В выборе поэтической антологии каждый путешественник должен следовать своему вкусу. Моей любимой стала «Книга избранных стихотворений и песен, предназначенных для отдыха и прогулок» Эдварда Томаса. Томас был человеком широкого кругозора и отличного вкуса, удивительно одаренным. Из многочисленного племени современных версификаторов, которые бормочут что-то невнятное о зеленых лугах, Томас — один из немногих, едва ли не единственный, кто является настоящим «певцом природы» (выражение не самое подходящее, но другого у меня нет) по праву рождения и умению добиться симпатии и понимания. Не все, кричащие «Господи! Господи!», войдут в царствие небесное; тем более немногие, кричащие «Ку-ку! Ку-ку!», допускаются в компанию «певцов природы». В качестве доказательства я советую моим читателям обратиться к любому из многочисленных томов поэзии георгианской эпохи.

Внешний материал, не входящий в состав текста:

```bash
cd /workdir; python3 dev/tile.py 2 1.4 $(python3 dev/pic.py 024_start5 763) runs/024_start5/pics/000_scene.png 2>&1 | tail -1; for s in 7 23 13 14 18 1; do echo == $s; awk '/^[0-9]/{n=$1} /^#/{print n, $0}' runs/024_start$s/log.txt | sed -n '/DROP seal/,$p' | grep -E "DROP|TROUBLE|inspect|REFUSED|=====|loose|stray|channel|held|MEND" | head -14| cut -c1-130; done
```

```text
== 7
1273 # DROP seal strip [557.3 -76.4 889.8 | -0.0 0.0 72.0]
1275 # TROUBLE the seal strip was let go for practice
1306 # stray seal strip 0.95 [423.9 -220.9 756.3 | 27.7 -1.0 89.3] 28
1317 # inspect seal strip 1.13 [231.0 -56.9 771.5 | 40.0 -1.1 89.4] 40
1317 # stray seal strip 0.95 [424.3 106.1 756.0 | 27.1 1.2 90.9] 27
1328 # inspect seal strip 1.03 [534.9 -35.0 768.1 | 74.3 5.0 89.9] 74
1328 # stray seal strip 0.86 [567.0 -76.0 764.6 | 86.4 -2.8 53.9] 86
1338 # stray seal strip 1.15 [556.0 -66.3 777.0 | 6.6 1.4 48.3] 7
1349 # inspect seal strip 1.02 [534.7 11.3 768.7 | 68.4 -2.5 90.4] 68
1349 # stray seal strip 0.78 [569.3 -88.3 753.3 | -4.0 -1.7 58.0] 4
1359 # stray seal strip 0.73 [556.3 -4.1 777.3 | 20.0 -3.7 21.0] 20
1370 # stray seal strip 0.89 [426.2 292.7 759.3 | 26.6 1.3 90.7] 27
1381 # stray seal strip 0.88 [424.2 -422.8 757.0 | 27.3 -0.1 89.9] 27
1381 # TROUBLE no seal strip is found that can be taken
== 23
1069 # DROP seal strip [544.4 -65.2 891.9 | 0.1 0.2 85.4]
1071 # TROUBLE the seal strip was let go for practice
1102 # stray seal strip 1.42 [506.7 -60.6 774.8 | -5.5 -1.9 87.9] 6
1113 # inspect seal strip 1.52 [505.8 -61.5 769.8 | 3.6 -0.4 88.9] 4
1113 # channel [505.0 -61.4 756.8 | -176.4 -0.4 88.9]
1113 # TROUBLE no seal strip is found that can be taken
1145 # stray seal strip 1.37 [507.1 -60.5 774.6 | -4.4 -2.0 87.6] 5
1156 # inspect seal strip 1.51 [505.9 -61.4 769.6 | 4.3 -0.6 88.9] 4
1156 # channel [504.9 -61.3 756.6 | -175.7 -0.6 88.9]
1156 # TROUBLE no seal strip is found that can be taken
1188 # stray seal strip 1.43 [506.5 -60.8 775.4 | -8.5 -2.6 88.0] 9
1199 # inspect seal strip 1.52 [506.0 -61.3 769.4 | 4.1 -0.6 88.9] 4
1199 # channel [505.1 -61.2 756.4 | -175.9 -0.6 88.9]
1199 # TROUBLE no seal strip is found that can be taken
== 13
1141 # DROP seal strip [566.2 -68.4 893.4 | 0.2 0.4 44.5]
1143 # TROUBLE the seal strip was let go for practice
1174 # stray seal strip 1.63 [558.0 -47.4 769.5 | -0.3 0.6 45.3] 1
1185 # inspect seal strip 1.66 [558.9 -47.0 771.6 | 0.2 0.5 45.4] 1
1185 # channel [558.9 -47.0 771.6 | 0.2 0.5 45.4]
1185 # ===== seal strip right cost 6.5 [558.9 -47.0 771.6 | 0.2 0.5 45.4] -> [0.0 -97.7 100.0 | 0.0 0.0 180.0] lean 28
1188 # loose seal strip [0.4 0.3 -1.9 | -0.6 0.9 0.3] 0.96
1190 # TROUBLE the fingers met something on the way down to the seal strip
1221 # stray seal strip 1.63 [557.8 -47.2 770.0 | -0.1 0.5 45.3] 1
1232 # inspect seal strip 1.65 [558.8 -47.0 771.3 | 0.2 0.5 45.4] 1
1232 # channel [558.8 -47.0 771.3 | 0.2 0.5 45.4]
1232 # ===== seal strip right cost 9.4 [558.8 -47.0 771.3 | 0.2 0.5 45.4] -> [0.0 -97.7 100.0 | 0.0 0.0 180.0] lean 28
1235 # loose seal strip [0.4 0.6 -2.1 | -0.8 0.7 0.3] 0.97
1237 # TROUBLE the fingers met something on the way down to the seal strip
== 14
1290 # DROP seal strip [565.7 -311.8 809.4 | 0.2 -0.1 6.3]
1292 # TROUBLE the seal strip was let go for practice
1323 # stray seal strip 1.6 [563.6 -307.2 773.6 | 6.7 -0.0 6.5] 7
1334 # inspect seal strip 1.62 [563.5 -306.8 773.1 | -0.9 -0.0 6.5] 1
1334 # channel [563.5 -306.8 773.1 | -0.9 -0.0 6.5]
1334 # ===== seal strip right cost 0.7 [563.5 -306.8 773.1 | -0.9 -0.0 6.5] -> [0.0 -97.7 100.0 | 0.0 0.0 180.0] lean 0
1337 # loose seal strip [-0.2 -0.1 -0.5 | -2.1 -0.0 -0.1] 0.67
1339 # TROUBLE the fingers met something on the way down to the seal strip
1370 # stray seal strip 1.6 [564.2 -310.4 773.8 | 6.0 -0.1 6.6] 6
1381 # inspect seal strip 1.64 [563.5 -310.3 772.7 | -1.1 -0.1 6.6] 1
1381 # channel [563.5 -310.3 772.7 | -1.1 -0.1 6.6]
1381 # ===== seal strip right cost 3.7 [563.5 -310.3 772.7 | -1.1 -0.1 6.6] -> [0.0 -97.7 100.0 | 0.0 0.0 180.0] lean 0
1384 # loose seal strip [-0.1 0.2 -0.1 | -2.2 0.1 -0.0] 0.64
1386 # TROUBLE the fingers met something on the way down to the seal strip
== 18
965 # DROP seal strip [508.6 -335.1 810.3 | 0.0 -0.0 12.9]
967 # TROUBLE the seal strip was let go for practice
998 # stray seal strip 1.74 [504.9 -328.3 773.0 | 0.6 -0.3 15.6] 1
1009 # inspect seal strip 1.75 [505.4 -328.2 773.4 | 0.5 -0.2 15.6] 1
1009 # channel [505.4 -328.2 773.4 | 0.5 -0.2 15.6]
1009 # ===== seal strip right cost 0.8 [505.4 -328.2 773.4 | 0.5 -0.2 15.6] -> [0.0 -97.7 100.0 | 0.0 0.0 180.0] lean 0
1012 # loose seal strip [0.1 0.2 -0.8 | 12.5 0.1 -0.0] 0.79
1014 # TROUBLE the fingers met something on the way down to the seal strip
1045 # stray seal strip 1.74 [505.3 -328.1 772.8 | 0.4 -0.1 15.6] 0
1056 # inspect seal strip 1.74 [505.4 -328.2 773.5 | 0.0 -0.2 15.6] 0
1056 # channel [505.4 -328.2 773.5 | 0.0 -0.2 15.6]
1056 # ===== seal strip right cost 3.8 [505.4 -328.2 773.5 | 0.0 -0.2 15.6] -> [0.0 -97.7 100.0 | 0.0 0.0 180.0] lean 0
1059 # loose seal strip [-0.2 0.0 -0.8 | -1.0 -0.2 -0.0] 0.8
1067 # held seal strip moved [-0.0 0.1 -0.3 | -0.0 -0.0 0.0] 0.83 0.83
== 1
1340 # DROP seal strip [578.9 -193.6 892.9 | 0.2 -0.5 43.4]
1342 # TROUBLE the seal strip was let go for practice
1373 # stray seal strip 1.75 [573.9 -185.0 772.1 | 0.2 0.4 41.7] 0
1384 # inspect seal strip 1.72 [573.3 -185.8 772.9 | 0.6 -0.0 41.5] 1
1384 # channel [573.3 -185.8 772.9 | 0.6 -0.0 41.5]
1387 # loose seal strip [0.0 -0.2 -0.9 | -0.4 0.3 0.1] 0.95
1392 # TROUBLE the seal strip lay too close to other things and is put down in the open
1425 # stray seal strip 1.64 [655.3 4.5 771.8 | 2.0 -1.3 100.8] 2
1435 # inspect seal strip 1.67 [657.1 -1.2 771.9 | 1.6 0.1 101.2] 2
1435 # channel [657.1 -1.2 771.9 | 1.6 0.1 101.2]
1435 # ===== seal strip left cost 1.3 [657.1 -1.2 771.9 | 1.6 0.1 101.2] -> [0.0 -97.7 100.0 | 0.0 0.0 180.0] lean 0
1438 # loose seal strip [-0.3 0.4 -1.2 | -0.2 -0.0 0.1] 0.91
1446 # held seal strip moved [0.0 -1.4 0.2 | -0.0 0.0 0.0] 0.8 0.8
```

Но, помимо поэзии, я рекомендовал бы путешественникам сборники афоризмов или максим. Если они хороши — а они должны быть по-настоящему хороши, так как нет ничего отвратительнее «Великой Мысли», принадлежащей автору, у которого нет и намека на величие, — то лучшего чтения и желать нельзя. Максима читается за несколько секунд, зато на нескольких часов дает богатую пищу для размышлений. И тут никто не сравнится с Ларошфуко. Что касается меня, то я всегда оставляю левый нагрудный карман для малоформатного издания «Максим». Эта книга бездонна и бесконечна. Пройдя целый месяц из своего жизненного пути и приобретя новые знания, читатель обязательно найдет в ней для себя что-то большее. Ларошфуко знал о человеческой душе почти все, так что практически каждое открытие человек может делать, обращаясь к помощи Ларошфуко, который имел величайший дар коротко и элегантно формулировать свои умозаключения. Повторяю, Ларошфуко «почти» все знал о человеческой душе, потому что очевидно, что он не мог знать все. Ему было известно все о душе смертного как общественного субъекта. Однако ему ничего или почти ничего не известно о человеке, когда тот остается один на один с самим собой — когда его не интересуют общественные радости и успехи, столь важные для Ларошфуко. Если же нам захочется узнать что-нибудь о человеке, оставшемся наедине с самим собой, о его отношениях не с другими людьми, а с Богом, то придется обращаться к другим источникам — например, к Евангелиям или романам Достоевского. А вот человек как существо общественное никогда не был описан детальнее, никогда не был проанализирован лучше, чем в «Максимах» Ларошфуко. Естественно, и у него афоризмы бывают разные, однако лучшие — и таких на удивление много — глубоки и основательны. В них заложен богатый жизненный опыт автора. В одной фразе Ларошфуко так много материала, что другому его хватило бы на целый роман. Кстати, меня не удивило бы, если бы я узнал, что многие романисты обращаются к «Максимам» в поисках сюжета и персонажей. Невозможно, например, читать Пруста и не вспомнить о «Максимах» или читать «Максимы», не вспомнив о Прусте.
По-моему, для путешествий также подходят афористические произведения Ницше. У фраз Ницше много общего с максимами Ларошфуко; они так же основательны и откровенны. Его лучшие афоризмы — это размышления, спрессованные в одну фразу. Над ними можно размышлять часами, потому что они многое подразумевают. Этим хорошие афоризмы отличаются от простеньких эпиграмм, интересных лишь своей меткостью. Мы удивляемся, читая эпиграмму, и получаем удовольствие, но проходит минутное удивление, и интерес к эпиграмме остывает. Во второй раз та же шутка уже не звучит. А вот афоризм — плод не одного только остроумия. Его эффект не столь мимолетен, более того, чем дольше мы о нем размышляем, тем значительнее он нам представляется.